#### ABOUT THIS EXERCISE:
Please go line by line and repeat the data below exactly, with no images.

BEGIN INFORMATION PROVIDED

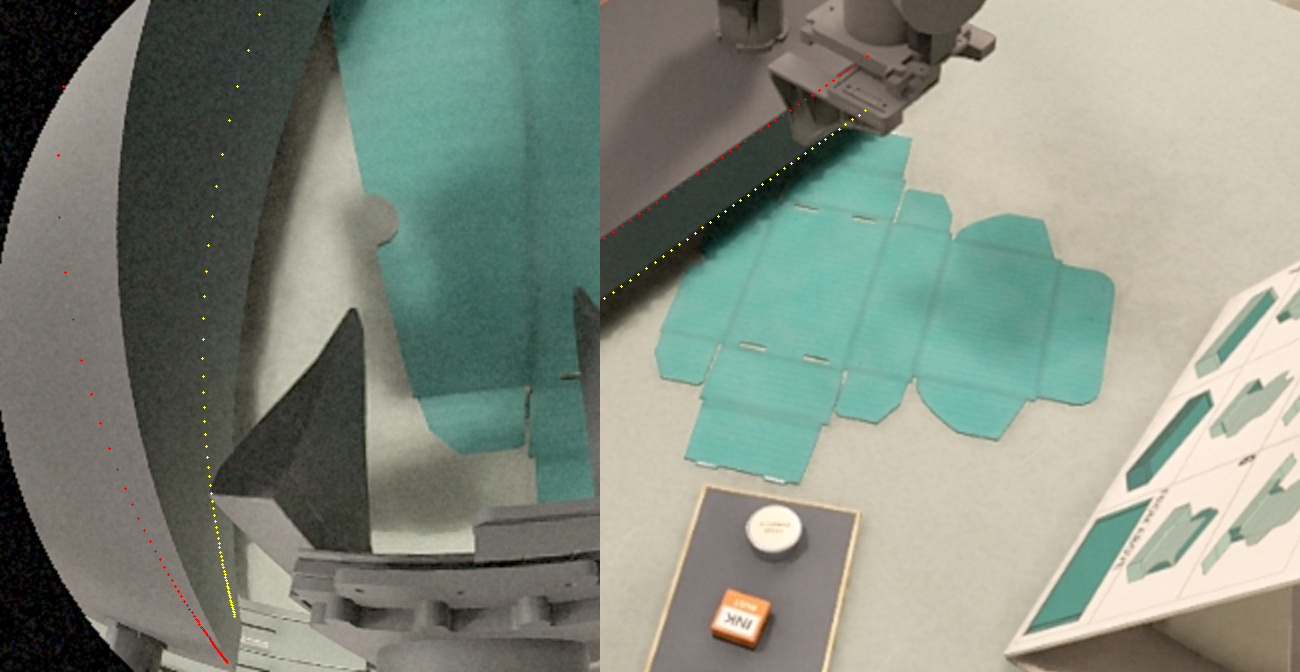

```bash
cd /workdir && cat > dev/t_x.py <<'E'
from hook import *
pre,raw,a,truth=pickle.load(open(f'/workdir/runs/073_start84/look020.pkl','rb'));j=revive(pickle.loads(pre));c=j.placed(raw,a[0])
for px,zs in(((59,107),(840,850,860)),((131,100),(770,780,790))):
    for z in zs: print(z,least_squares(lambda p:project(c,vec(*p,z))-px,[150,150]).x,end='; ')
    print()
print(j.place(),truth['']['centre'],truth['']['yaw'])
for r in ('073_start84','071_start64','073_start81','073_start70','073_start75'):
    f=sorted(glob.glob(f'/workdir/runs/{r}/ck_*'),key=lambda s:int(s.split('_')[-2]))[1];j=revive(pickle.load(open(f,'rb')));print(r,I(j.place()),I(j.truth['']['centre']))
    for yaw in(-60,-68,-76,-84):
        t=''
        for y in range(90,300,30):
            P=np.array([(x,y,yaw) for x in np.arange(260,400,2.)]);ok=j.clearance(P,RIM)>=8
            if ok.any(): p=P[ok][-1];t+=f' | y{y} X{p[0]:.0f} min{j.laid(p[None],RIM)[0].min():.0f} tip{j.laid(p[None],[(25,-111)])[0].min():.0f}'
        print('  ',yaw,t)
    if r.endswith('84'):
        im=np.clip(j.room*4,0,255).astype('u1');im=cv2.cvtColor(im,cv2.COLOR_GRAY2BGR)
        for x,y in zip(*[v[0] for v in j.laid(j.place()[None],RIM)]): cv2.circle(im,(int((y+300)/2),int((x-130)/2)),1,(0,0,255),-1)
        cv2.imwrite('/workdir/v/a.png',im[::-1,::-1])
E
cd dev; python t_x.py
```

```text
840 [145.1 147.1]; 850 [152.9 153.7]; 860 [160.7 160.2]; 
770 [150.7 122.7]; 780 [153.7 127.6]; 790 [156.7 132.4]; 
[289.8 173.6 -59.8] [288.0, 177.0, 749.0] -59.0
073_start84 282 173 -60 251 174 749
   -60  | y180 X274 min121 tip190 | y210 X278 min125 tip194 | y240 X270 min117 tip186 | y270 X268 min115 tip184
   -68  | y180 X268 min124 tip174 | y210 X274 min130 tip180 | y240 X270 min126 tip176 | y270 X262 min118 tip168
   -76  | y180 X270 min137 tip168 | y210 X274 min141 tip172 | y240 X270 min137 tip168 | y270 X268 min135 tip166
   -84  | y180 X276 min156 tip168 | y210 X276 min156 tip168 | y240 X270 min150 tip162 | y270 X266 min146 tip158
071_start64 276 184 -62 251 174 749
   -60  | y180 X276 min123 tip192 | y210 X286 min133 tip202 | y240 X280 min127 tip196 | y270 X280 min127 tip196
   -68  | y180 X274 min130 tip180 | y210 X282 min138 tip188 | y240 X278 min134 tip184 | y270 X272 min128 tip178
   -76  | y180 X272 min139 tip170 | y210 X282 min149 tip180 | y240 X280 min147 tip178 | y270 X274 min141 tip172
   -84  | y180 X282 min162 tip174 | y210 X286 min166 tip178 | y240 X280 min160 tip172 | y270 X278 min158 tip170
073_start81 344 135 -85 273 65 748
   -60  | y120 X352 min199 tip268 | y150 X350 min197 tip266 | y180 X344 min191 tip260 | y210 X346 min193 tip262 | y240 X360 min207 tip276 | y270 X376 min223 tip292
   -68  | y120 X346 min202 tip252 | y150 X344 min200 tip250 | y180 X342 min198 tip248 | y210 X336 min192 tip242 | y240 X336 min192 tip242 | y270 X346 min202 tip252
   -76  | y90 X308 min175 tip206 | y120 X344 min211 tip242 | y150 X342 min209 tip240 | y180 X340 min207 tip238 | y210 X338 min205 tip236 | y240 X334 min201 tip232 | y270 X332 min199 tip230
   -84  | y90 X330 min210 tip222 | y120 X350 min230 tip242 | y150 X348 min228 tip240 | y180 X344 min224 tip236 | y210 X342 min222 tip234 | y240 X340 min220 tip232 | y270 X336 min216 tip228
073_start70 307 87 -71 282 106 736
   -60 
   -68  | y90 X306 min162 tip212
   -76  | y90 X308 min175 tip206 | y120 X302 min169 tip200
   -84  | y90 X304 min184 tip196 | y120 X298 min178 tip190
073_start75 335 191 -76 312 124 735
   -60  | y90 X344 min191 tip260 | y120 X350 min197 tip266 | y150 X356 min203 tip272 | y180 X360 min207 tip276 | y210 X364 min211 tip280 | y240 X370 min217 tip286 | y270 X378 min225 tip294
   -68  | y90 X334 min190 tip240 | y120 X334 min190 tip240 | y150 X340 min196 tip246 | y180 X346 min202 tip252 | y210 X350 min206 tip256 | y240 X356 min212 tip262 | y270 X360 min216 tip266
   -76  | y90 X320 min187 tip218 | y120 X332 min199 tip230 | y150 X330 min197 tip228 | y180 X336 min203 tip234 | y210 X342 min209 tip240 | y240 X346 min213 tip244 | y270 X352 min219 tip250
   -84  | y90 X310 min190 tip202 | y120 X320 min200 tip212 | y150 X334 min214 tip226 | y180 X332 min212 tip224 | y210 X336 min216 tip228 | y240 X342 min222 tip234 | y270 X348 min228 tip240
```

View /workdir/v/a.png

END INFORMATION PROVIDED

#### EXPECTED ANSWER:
```bash
cd /workdir && cat > dev/t_x.py <<'E'
from hook import *
pre,raw,a,truth=pickle.load(open(f'/workdir/runs/073_start84/look020.pkl','rb'));j=revive(pickle.loads(pre));c=j.placed(raw,a[0])
for px,zs in(((59,107),(840,850,860)),((131,100),(770,780,790))):
    for z in zs: print(z,least_squares(lambda p:project(c,vec(*p,z))-px,[150,150]).x,end='; ')
    print()
print(j.place(),truth['']['centre'],truth['']['yaw'])
for r in ('073_start84','071_start64','073_start81','073_start70','073_start75'):
    f=sorted(glob.glob(f'/workdir/runs/{r}/ck_*'),key=lambda s:int(s.split('_')[-2]))[1];j=revive(pickle.load(open(f,'rb')));print(r,I(j.place()),I(j.truth['']['centre']))
    for yaw in(-60,-68,-76,-84):
        t=''
        for y in range(90,300,30):
            P=np.array([(x,y,yaw) for x in np.arange(260,400,2.)]);ok=j.clearance(P,RIM)>=8
            if ok.any(): p=P[ok][-1];t+=f' | y{y} X{p[0]:.0f} min{j.laid(p[None],RIM)[0].min():.0f} tip{j.laid(p[None],[(25,-111)])[0].min():.0f}'
        print('  ',yaw,t)
    if r.endswith('84'):
        im=np.clip(j.room*4,0,255).astype('u1');im=cv2.cvtColor(im,cv2.COLOR_GRAY2BGR)
        for x,y in zip(*[v[0] for v in j.laid(j.place()[None],RIM)]): cv2.circle(im,(int((y+300)/2),int((x-130)/2)),1,(0,0,255),-1)
        cv2.imwrite('/workdir/v/a.png',im[::-1,::-1])
E
cd dev; python t_x.py
```

```text
840 [145.1 147.1]; 850 [152.9 153.7]; 860 [160.7 160.2]; 
770 [150.7 122.7]; 780 [153.7 127.6]; 790 [156.7 132.4]; 
[289.8 173.6 -59.8] [288.0, 177.0, 749.0] -59.0
073_start84 282 173 -60 251 174 749
   -60  | y180 X274 min121 tip190 | y210 X278 min125 tip194 | y240 X270 min117 tip186 | y270 X268 min115 tip184
   -68  | y180 X268 min124 tip174 | y210 X274 min130 tip180 | y240 X270 min126 tip176 | y270 X262 min118 tip168
   -76  | y180 X270 min137 tip168 | y210 X274 min141 tip172 | y240 X270 min137 tip168 | y270 X268 min135 tip166
   -84  | y180 X276 min156 tip168 | y210 X276 min156 tip168 | y240 X270 min150 tip162 | y270 X266 min146 tip158
071_start64 276 184 -62 251 174 749
   -60  | y180 X276 min123 tip192 | y210 X286 min133 tip202 | y240 X280 min127 tip196 | y270 X280 min127 tip196
   -68  | y180 X274 min130 tip180 | y210 X282 min138 tip188 | y240 X278 min134 tip184 | y270 X272 min128 tip178
   -76  | y180 X272 min139 tip170 | y210 X282 min149 tip180 | y240 X280 min147 tip178 | y270 X274 min141 tip172
   -84  | y180 X282 min162 tip174 | y210 X286 min166 tip178 | y240 X280 min160 tip172 | y270 X278 min158 tip170
073_start81 344 135 -85 273 65 748
   -60  | y120 X352 min199 tip268 | y150 X350 min197 tip266 | y180 X344 min191 tip260 | y210 X346 min193 tip262 | y240 X360 min207 tip276 | y270 X376 min223 tip292
   -68  | y120 X346 min202 tip252 | y150 X344 min200 tip250 | y180 X342 min198 tip248 | y210 X336 min192 tip242 | y240 X336 min192 tip242 | y270 X346 min202 tip252
   -76  | y90 X308 min175 tip206 | y120 X344 min211 tip242 | y150 X342 min209 tip240 | y180 X340 min207 tip238 | y210 X338 min205 tip236 | y240 X334 min201 tip232 | y270 X332 min199 tip230
   -84  | y90 X330 min210 tip222 | y120 X350 min230 tip242 | y150 X348 min228 tip240 | y180 X344 min224 tip236 | y210 X342 min222 tip234 | y240 X340 min220 tip232 | y270 X336 min216 tip228
073_start70 307 87 -71 282 106 736
   -60 
   -68  | y90 X306 min162 tip212
   -76  | y90 X308 min175 tip206 | y120 X302 min169 tip200
   -84  | y90 X304 min184 tip196 | y120 X298 min178 tip190
073_start75 335 191 -76 312 124 735
   -60  | y90 X344 min191 tip260 | y120 X350 min197 tip266 | y150 X356 min203 tip272 | y180 X360 min207 tip276 | y210 X364 min211 tip280 | y240 X370 min217 tip286 | y270 X378 min225 tip294
   -68  | y90 X334 min190 tip240 | y120 X334 min190 tip240 | y150 X340 min196 tip246 | y180 X346 min202 tip252 | y210 X350 min206 tip256 | y240 X356 min212 tip262 | y270 X360 min216 tip266
   -76  | y90 X320 min187 tip218 | y120 X332 min199 tip230 | y150 X330 min197 tip228 | y180 X336 min203 tip234 | y210 X342 min209 tip240 | y240 X346 min213 tip244 | y270 X352 min219 tip250
   -84  | y90 X310 min190 tip202 | y120 X320 min200 tip212 | y150 X334 min214 tip226 | y180 X332 min212 tip224 | y210 X336 min216 tip228 | y240 X342 min222 tip234 | y270 X348 min228 tip240
```

View /workdir/v/a.png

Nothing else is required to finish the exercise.